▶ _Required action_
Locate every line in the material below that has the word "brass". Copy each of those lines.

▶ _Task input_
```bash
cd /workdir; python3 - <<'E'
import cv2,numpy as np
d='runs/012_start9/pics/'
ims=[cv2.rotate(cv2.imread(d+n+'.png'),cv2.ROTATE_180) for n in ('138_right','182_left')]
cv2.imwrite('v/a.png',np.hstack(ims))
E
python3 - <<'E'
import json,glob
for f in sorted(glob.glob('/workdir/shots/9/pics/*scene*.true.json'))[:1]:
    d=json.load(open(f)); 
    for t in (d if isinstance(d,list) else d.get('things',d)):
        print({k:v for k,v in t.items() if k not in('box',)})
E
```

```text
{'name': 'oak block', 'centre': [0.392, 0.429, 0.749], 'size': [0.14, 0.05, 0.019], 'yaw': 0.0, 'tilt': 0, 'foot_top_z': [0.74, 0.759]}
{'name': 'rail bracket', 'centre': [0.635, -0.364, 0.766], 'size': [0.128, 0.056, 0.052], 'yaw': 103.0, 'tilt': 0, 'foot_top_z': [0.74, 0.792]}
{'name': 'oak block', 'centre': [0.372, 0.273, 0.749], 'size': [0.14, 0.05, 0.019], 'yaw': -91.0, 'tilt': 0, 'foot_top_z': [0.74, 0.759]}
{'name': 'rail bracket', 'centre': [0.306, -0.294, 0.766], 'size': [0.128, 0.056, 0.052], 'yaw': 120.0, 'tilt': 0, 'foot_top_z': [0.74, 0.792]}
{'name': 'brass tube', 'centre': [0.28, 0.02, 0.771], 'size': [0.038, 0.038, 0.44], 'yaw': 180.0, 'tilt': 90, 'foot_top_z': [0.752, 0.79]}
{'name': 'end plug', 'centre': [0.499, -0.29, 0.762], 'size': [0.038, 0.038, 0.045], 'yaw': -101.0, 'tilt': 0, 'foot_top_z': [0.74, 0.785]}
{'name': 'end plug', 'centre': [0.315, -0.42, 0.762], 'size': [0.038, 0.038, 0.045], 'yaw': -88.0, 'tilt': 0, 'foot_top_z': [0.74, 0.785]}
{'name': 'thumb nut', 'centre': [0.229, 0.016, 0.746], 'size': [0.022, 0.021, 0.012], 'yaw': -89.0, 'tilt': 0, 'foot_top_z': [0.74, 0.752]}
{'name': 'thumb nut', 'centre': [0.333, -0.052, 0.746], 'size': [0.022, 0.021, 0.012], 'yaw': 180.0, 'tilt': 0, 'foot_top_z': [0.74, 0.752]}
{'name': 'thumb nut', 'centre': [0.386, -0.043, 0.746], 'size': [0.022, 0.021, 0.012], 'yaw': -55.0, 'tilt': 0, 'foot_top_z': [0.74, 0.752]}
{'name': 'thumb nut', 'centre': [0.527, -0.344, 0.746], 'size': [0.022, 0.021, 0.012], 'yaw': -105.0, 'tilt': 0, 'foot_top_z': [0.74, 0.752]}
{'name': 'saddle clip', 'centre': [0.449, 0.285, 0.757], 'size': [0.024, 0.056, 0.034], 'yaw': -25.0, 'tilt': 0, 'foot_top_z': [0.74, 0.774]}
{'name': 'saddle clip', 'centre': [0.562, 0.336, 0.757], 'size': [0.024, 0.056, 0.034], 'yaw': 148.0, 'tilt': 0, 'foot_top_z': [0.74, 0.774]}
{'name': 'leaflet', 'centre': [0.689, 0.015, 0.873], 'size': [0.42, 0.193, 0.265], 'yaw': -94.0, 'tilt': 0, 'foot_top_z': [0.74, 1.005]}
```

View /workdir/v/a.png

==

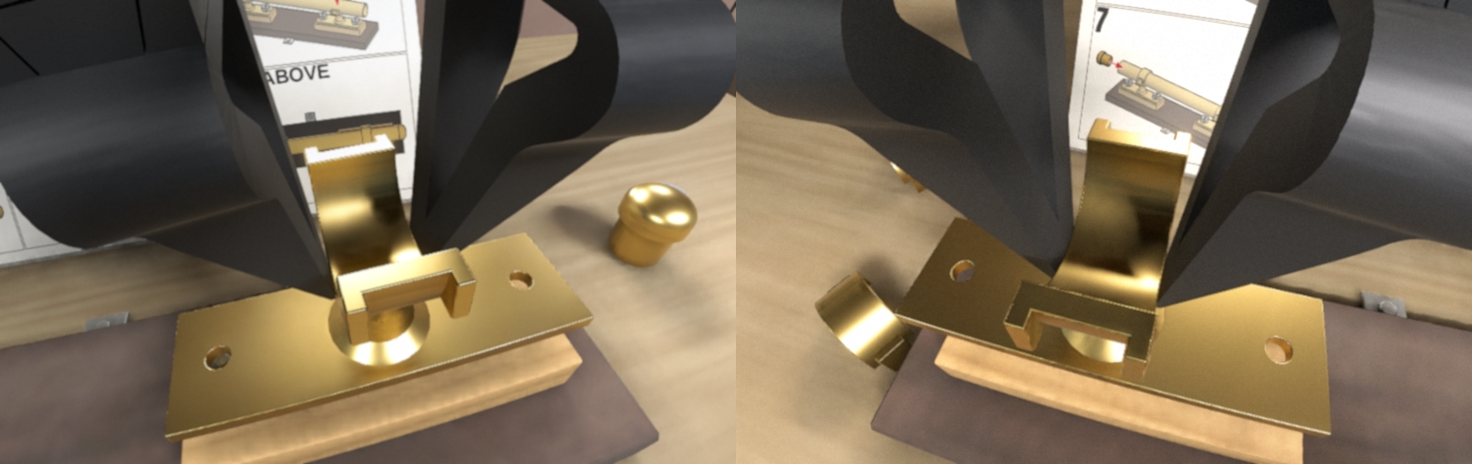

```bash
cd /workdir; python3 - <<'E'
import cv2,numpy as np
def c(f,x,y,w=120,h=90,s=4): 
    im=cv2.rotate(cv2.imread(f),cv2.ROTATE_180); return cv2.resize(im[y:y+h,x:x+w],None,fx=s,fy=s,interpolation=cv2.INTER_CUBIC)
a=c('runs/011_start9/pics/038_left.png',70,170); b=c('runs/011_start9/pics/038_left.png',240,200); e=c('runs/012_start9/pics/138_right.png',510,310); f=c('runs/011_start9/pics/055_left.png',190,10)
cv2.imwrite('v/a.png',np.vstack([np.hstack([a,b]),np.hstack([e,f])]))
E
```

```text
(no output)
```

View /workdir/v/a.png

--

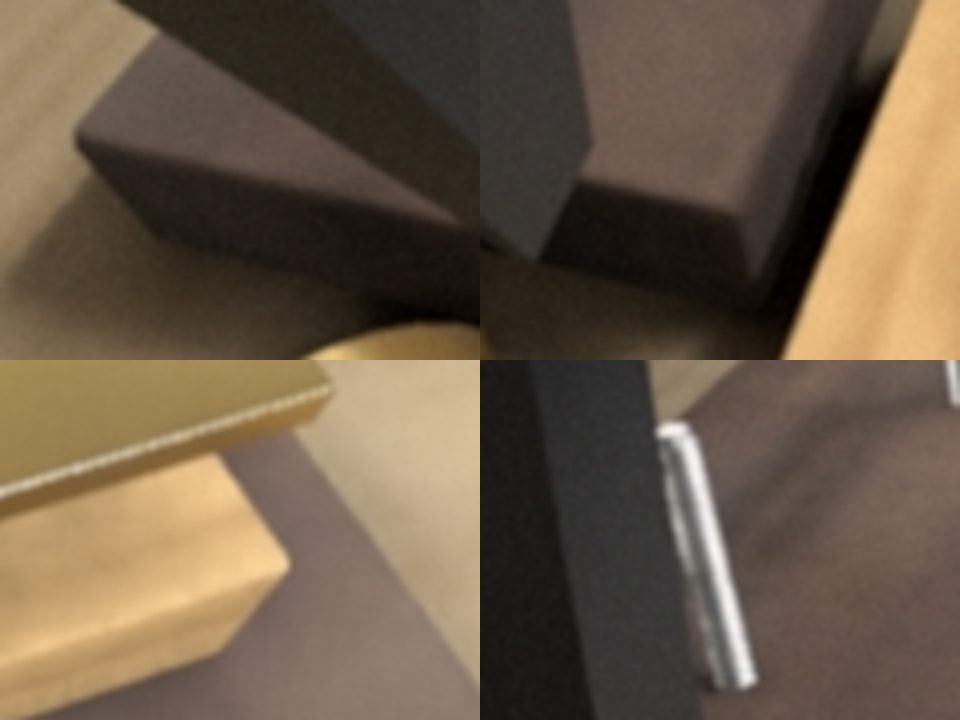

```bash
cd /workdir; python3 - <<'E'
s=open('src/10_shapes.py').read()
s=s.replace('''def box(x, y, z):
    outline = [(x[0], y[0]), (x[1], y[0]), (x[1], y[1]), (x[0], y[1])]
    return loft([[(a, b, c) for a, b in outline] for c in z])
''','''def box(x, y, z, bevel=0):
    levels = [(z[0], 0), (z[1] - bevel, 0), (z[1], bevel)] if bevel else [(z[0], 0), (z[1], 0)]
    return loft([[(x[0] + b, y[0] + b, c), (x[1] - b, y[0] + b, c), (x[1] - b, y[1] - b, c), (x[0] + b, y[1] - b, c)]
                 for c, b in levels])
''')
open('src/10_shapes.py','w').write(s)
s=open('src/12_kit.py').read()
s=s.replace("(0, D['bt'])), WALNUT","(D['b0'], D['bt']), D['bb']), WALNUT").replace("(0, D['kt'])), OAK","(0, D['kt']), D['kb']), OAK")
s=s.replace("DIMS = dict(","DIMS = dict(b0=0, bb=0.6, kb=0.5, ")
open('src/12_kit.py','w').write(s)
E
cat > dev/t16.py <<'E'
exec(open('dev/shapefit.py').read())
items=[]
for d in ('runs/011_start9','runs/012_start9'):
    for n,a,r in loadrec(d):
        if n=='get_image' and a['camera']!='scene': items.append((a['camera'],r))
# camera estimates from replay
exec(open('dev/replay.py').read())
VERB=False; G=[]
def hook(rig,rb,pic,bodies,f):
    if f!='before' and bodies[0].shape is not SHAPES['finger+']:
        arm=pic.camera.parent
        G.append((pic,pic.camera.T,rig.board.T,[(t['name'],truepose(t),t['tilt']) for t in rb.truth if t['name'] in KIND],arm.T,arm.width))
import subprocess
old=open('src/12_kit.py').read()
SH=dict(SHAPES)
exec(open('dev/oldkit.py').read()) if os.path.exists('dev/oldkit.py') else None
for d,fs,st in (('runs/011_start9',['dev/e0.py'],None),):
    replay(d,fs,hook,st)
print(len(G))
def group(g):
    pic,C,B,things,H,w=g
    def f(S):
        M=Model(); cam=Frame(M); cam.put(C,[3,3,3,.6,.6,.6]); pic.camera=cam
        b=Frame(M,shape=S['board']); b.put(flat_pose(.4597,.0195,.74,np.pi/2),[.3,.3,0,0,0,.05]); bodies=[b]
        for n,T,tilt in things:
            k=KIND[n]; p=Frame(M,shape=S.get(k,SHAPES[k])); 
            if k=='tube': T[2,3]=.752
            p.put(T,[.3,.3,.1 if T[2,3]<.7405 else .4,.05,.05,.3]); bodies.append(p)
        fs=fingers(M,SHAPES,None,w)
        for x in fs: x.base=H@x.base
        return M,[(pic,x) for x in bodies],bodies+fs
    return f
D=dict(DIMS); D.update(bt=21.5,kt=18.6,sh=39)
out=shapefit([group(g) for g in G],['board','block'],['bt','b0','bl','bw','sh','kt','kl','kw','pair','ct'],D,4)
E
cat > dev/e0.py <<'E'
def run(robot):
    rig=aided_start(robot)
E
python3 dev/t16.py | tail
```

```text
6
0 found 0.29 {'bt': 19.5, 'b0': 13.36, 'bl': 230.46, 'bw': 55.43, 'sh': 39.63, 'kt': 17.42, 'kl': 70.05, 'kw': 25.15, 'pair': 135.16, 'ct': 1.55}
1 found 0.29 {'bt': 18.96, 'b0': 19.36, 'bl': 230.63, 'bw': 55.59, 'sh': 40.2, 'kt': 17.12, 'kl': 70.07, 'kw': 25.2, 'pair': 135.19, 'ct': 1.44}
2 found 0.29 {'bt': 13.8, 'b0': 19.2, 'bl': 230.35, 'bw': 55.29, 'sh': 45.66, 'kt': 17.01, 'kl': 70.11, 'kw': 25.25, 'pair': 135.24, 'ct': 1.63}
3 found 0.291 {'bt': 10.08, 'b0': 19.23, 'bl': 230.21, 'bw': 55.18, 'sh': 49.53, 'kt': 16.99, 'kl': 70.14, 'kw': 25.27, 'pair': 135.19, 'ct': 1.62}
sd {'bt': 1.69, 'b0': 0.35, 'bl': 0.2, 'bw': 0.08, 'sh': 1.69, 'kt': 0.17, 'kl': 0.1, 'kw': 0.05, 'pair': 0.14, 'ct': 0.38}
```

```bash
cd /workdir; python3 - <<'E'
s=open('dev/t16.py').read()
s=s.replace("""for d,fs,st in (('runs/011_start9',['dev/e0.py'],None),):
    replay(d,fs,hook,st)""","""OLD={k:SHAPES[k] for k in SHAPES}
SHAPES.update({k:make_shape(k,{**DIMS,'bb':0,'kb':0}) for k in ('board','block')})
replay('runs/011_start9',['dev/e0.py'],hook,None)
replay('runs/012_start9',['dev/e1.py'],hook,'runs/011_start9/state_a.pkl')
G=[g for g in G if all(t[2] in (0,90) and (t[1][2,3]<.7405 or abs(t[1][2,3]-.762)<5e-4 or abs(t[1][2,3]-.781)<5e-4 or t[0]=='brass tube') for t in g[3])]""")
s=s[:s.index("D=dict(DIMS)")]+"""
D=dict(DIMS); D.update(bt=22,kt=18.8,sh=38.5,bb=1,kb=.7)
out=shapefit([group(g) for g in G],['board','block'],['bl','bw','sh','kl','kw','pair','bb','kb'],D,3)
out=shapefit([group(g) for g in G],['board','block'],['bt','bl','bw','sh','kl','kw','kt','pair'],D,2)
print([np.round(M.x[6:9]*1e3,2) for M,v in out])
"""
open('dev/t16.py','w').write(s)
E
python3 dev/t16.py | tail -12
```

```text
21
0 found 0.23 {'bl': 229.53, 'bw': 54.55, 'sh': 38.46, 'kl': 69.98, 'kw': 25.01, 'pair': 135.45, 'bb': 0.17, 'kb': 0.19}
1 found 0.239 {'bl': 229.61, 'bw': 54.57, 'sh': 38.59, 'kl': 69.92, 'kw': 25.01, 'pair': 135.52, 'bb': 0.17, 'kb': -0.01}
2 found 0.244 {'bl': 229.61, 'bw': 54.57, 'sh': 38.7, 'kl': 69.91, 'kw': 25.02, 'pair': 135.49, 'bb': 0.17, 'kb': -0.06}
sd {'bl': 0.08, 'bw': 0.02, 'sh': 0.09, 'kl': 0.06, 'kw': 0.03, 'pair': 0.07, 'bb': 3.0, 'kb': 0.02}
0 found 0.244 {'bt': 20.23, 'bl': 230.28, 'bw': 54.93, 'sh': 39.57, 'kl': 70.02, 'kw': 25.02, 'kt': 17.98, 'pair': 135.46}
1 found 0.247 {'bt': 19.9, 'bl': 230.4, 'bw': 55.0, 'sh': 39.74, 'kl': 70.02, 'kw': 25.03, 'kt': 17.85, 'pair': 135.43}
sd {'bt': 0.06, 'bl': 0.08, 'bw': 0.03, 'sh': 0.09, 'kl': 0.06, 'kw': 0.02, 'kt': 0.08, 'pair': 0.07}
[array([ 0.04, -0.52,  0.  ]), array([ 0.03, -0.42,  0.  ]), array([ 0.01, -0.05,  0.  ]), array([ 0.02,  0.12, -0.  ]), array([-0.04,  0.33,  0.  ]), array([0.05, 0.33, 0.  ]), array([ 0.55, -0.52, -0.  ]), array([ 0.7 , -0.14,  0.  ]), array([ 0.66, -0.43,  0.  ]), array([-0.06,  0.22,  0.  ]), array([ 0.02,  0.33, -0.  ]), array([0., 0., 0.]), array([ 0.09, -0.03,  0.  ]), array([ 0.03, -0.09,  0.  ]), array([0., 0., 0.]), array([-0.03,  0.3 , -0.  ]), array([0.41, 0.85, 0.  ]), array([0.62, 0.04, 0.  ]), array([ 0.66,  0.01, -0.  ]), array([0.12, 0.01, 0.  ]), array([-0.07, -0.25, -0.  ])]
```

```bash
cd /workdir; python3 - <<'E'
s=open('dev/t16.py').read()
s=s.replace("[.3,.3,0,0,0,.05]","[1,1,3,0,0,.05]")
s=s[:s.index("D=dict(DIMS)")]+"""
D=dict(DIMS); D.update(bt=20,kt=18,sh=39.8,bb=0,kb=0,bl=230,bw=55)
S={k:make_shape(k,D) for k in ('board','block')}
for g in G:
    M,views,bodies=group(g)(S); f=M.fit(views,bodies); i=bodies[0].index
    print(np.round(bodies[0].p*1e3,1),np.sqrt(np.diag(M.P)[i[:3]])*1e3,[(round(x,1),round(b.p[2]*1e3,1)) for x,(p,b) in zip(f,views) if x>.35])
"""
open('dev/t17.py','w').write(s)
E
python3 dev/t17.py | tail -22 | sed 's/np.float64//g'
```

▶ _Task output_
{'name': 'brass tube', 'centre': [0.28, 0.02, 0.771], 'size': [0.038, 0.038, 0.44], 'yaw': 180.0, 'tilt': 90, 'foot_top_z': [0.752, 0.79]}
G=[g for g in G if all(t[2] in (0,90) and (t[1][2,3]<.7405 or abs(t[1][2,3]-.762)<5e-4 or abs(t[1][2,3]-.781)<5e-4 or t[0]=='brass tube') for t in g[3])]""")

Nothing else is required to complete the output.